Joshua Imuere, Social Impact Award finalist


Since graduating, Joshua has embarked on a career in the voluntary and community sector, serving and transforming the lives of some of society’s most vulnerable communities over the last seventeen years.

From the very first role as an IT Skills trainer within an employability programme at Pecan Ltd, Joshua spent five years in total there equipping Southwark residents with Microsoft Office suite skills and in the last two years he was promoted to lead the department as team leader. He was able to obtain a teaching qualification during this process that helped shaped his interest in educational inequality and links with social mobility.

He then secured a fairly high-profile role with public sector youth organisation Connexions as an apprenticeship broker. This enabled him to support over a hundred 16-18 year olds into relevant courses with adjourning work placements. It was particularly satisfying being able to secure work placements for young people for who it was their first experience or who were at risk in some way and needed the opportunity to an extent even more than others in the cohort.

Joshua has had the privilege now of being the chief executive of two youth charities, both past and present. In 2011 he was promoted from programme manager to CEO whilst at Southside Young Leaders Academy, the early intervention charity whose mission is to reduce permanent school exclusion which at the time was disproportionately impacting on black and minority ethnic boys. Significant highlights during this period include setting up a coding club using Raspberry Pi devices and securing over eighteen bursary places at leading independent schools for these young people. Joshua also completed a masters in educational policy.

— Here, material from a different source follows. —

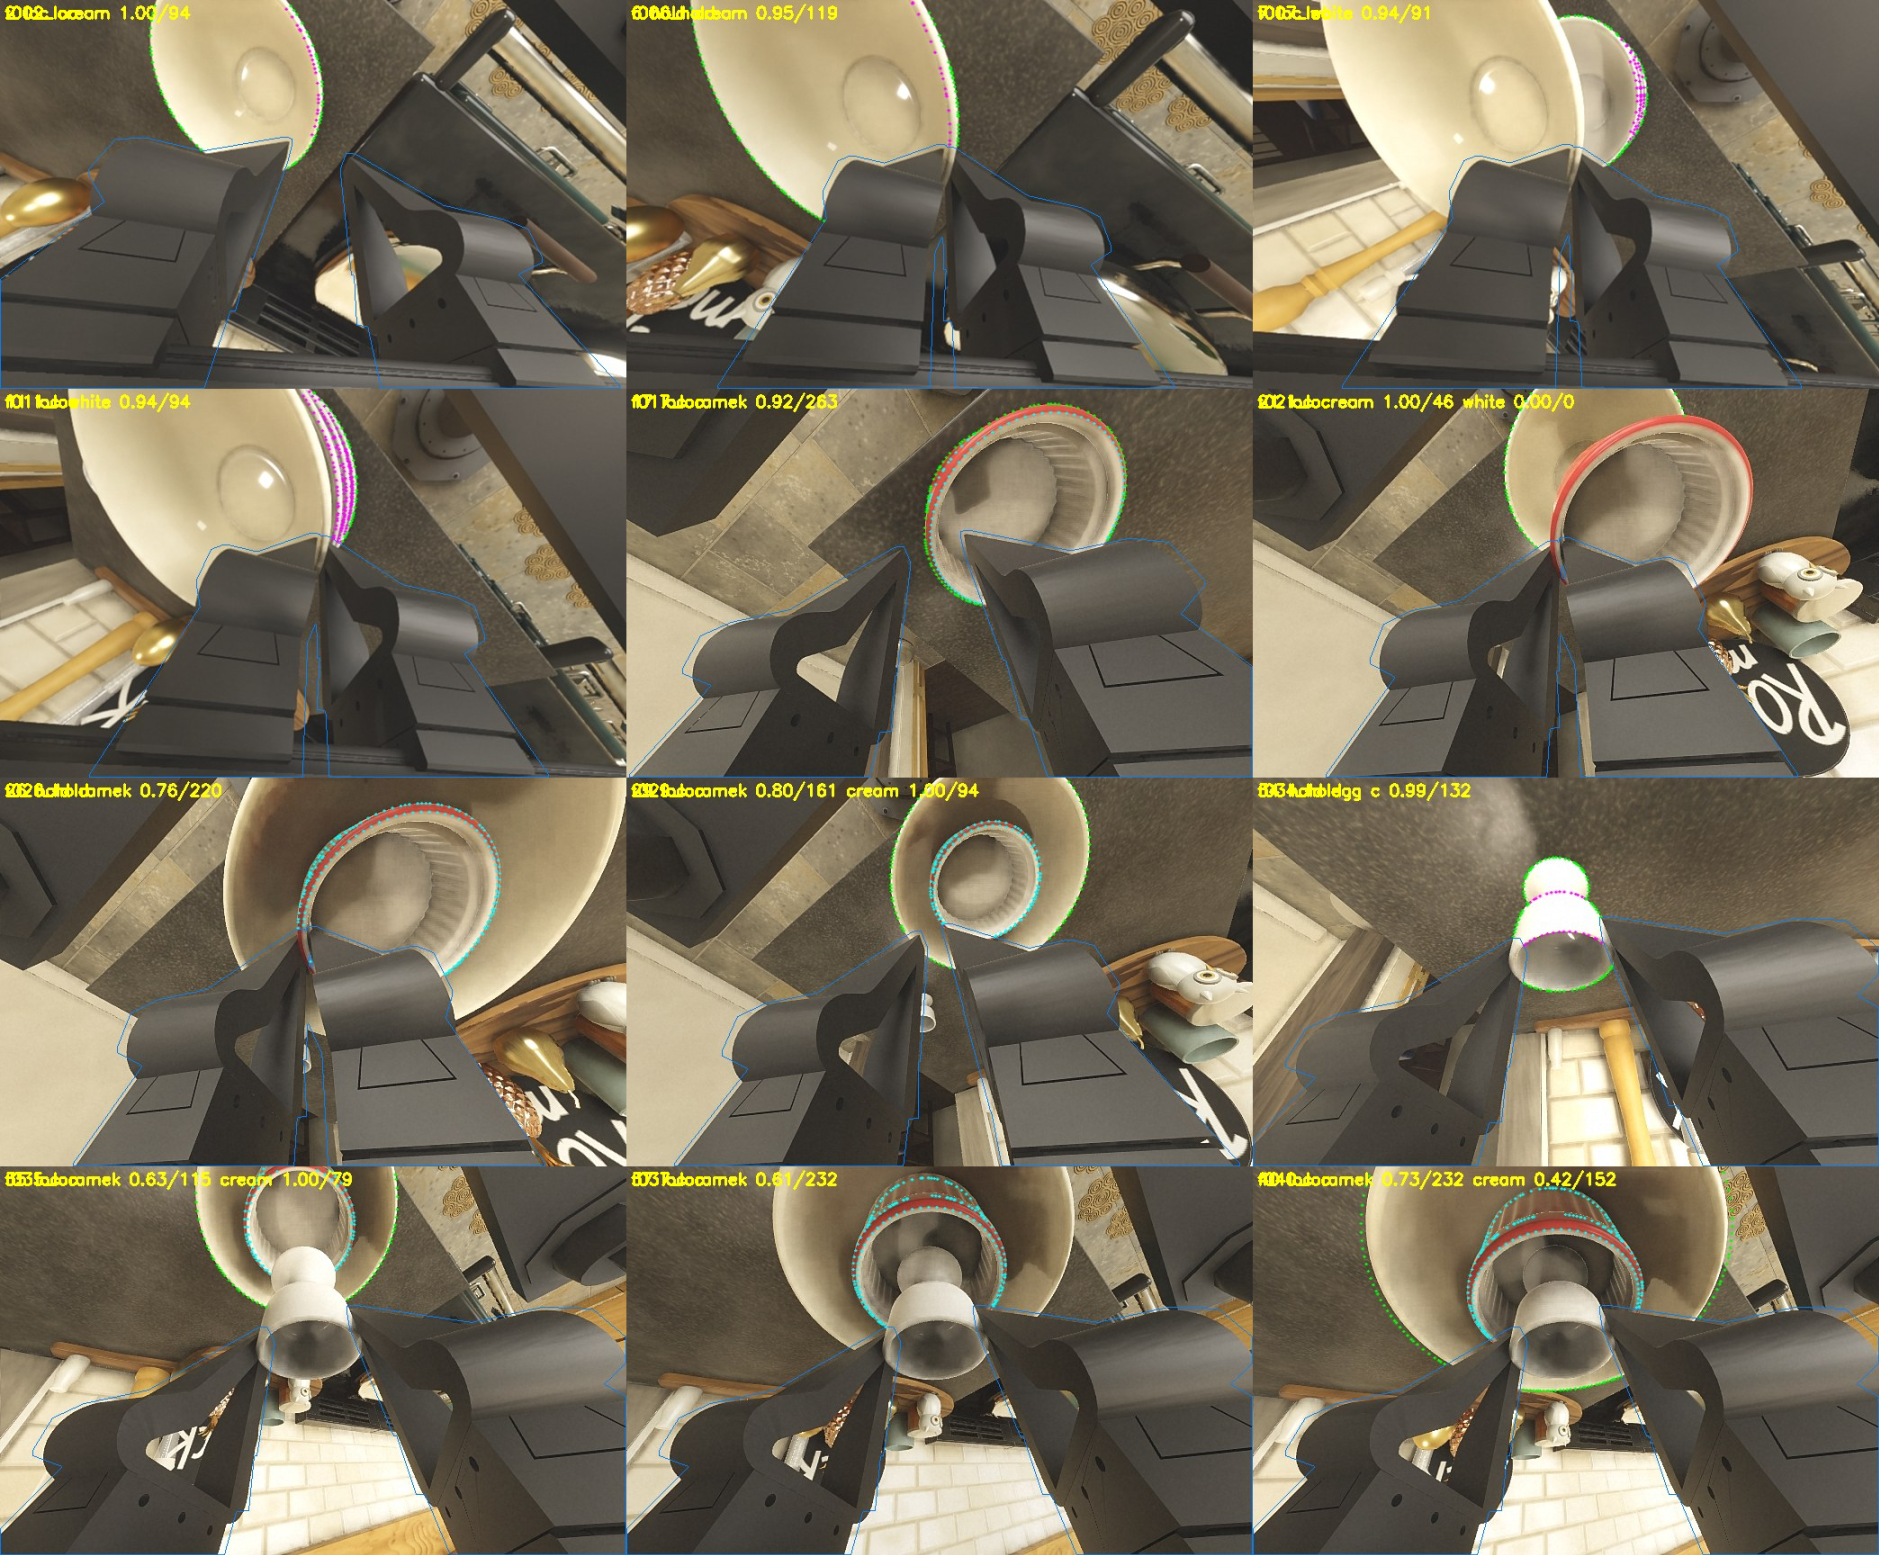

Joshua currently leads Art Against Knives, which is a North London-based youth charity that uses creativity to support young people at risk of exploitation often living in difficult environments. Joshua joined AAK in July 2019 and is now focussing on the development of the strategy to build on their rich history and continue to support more young people, both in breadth and depth.

Joshua’s family migrated to the UK, and Joshua had difficulties navigating through education and employment. The support and right environment he had is why he is where he is today and thereby within his 'DNA' lies the need to do so for others.